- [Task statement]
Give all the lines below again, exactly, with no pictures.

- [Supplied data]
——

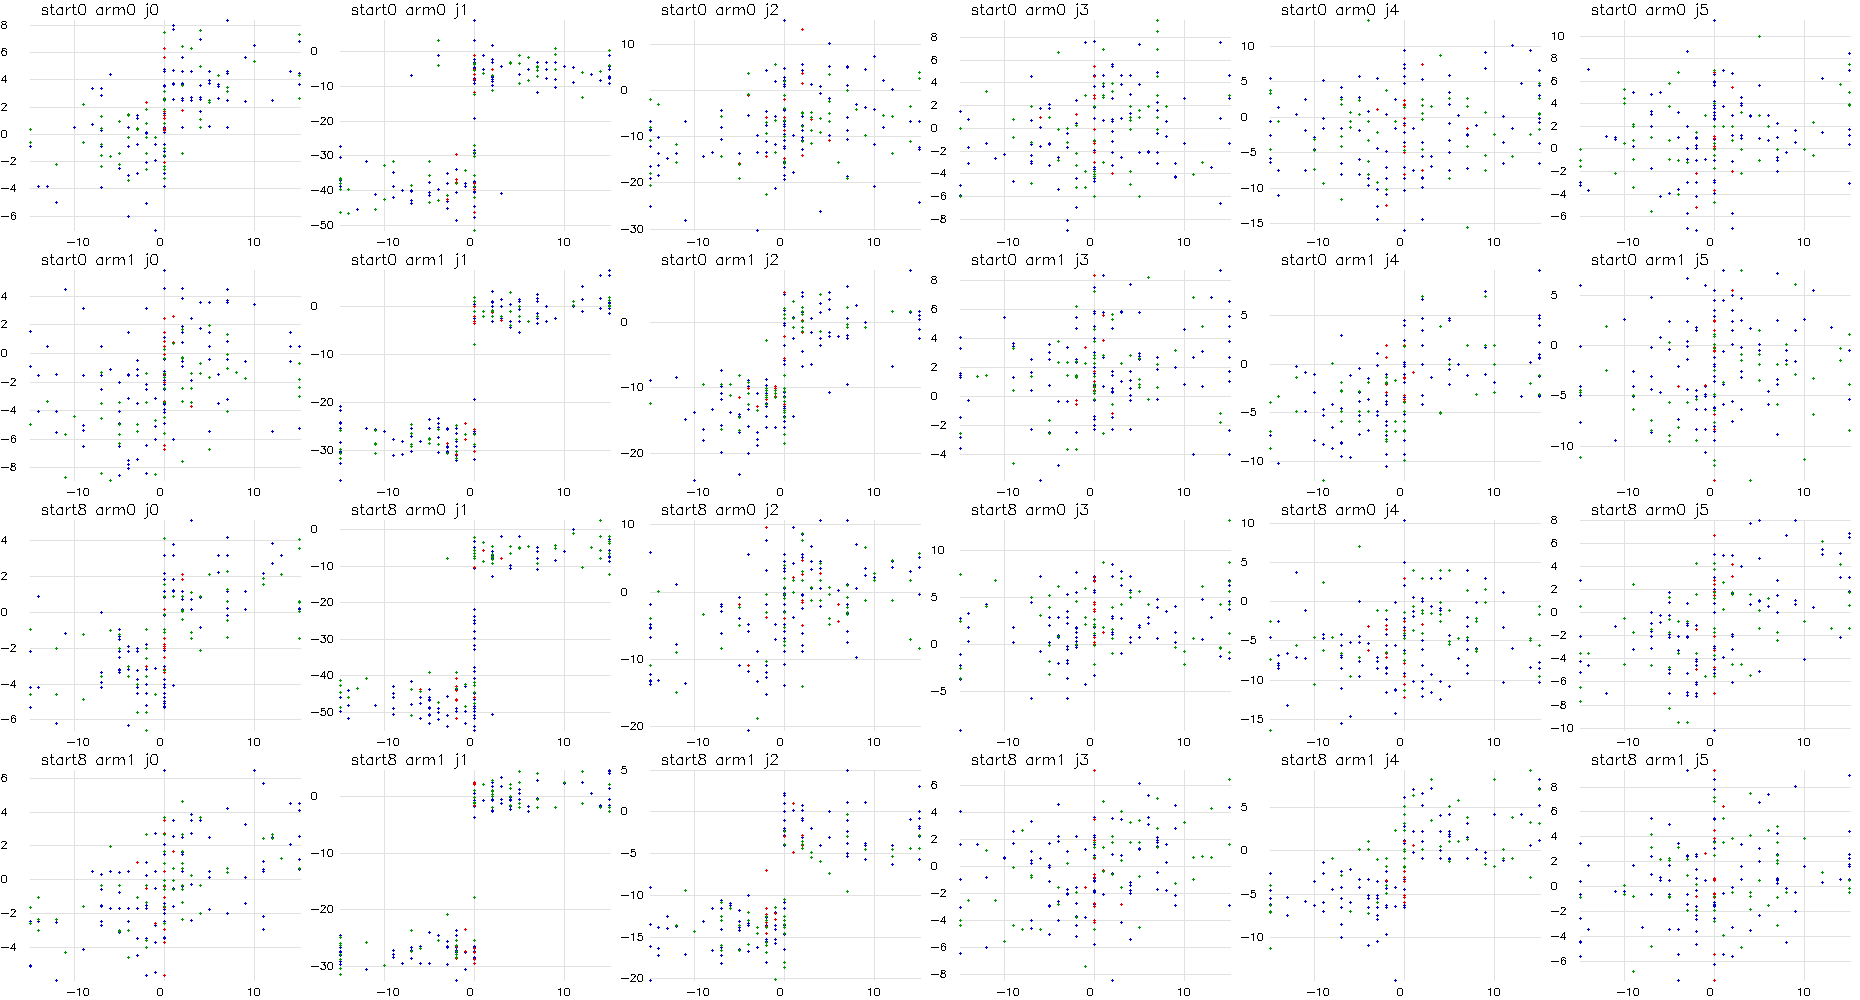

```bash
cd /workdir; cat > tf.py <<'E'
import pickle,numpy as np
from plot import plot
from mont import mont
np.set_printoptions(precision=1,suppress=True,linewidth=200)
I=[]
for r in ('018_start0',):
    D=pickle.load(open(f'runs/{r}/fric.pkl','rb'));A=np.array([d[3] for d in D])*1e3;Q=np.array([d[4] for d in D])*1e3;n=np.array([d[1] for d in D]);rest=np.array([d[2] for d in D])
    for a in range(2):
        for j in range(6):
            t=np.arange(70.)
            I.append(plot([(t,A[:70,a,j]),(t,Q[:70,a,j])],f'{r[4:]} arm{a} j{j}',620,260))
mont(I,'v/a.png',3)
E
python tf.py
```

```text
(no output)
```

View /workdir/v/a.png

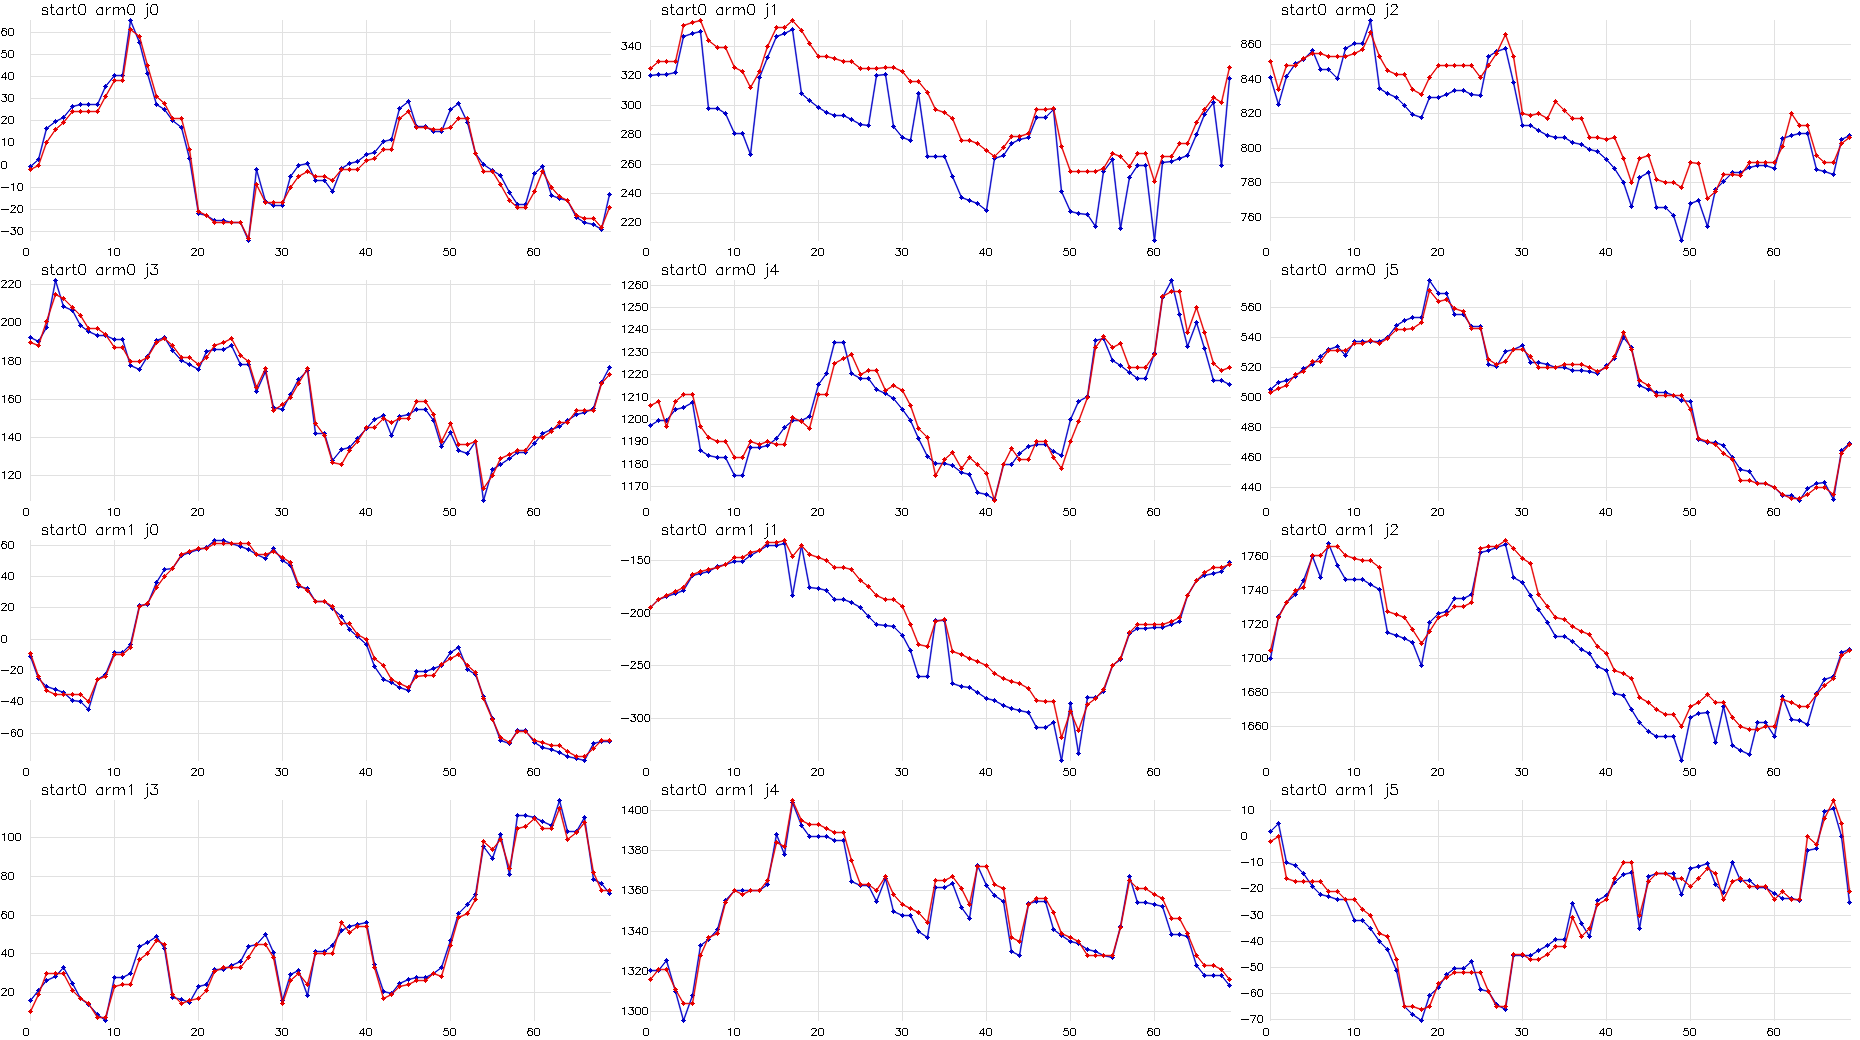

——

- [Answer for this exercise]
```bash
cd /workdir; cat > tf.py <<'E'
import pickle,numpy as np
from plot import plot
from mont import mont
np.set_printoptions(precision=1,suppress=True,linewidth=200)
I=[]
for r in ('018_start0',):
    D=pickle.load(open(f'runs/{r}/fric.pkl','rb'));A=np.array([d[3] for d in D])*1e3;Q=np.array([d[4] for d in D])*1e3;n=np.array([d[1] for d in D]);rest=np.array([d[2] for d in D])
    for a in range(2):
        for j in range(6):
            t=np.arange(70.)
            I.append(plot([(t,A[:70,a,j]),(t,Q[:70,a,j])],f'{r[4:]} arm{a} j{j}',620,260))
mont(I,'v/a.png',3)
E
python tf.py
```

```text
(no output)
```

View /workdir/v/a.png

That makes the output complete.